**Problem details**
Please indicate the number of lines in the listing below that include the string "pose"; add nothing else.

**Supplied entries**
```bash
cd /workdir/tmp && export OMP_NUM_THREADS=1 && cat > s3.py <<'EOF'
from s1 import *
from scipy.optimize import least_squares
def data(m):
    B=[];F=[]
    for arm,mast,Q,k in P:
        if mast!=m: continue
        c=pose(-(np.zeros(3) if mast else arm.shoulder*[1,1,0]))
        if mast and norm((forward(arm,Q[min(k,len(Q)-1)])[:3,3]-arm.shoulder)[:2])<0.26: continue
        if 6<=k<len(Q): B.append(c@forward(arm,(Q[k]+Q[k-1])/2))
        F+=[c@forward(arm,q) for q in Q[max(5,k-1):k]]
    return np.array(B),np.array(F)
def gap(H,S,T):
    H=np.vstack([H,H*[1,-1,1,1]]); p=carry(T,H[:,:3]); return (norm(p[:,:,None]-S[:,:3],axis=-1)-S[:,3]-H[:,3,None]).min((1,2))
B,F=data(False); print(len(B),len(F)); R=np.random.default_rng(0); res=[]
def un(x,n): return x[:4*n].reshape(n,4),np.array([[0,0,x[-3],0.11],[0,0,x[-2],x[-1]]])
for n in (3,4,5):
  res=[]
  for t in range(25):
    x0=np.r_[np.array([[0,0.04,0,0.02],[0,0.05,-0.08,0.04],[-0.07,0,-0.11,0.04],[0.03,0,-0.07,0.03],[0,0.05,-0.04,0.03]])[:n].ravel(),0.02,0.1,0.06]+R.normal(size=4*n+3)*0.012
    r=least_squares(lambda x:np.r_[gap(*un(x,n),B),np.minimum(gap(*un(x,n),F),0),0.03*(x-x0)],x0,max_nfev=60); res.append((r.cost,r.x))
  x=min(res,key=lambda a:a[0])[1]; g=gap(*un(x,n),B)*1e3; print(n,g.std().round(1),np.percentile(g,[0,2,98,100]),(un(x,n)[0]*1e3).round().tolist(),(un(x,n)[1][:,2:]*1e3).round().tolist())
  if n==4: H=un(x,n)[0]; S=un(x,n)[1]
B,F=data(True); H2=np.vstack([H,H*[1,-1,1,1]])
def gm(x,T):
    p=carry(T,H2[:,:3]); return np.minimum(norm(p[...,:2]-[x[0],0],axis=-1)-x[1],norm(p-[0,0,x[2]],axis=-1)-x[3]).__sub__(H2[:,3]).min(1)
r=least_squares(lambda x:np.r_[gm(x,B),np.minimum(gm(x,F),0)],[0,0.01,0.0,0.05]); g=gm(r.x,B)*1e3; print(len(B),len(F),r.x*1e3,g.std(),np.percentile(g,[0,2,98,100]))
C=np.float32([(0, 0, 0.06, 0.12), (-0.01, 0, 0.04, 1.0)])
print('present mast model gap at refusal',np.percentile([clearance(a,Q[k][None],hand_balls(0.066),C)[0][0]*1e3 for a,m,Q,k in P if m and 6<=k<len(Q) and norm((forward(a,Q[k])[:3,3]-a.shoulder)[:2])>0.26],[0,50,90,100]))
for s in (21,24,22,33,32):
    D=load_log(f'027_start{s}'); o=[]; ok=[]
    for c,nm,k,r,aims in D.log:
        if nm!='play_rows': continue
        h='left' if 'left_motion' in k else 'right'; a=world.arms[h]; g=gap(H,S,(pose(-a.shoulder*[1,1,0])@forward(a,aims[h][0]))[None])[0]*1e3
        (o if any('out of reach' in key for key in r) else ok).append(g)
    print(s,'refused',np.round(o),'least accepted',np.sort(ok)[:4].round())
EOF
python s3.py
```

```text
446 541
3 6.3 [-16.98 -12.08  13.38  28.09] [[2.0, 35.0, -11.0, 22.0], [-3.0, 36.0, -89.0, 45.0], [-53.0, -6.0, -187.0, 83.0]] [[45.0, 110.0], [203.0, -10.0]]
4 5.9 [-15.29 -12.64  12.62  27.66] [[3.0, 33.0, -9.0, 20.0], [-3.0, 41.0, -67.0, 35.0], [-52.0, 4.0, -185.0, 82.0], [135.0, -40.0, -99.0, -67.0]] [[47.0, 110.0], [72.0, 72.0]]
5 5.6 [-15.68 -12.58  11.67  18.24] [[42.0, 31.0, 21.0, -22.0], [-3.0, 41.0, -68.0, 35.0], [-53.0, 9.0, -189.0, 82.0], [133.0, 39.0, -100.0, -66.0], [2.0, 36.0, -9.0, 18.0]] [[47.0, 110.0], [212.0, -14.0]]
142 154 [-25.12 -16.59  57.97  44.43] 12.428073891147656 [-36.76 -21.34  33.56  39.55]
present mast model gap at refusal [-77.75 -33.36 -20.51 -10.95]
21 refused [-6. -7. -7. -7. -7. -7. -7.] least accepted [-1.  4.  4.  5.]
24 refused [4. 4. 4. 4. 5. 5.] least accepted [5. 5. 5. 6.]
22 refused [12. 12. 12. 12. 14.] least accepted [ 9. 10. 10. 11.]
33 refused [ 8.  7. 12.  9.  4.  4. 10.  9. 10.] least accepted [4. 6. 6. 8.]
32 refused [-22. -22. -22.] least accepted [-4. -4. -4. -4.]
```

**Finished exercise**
2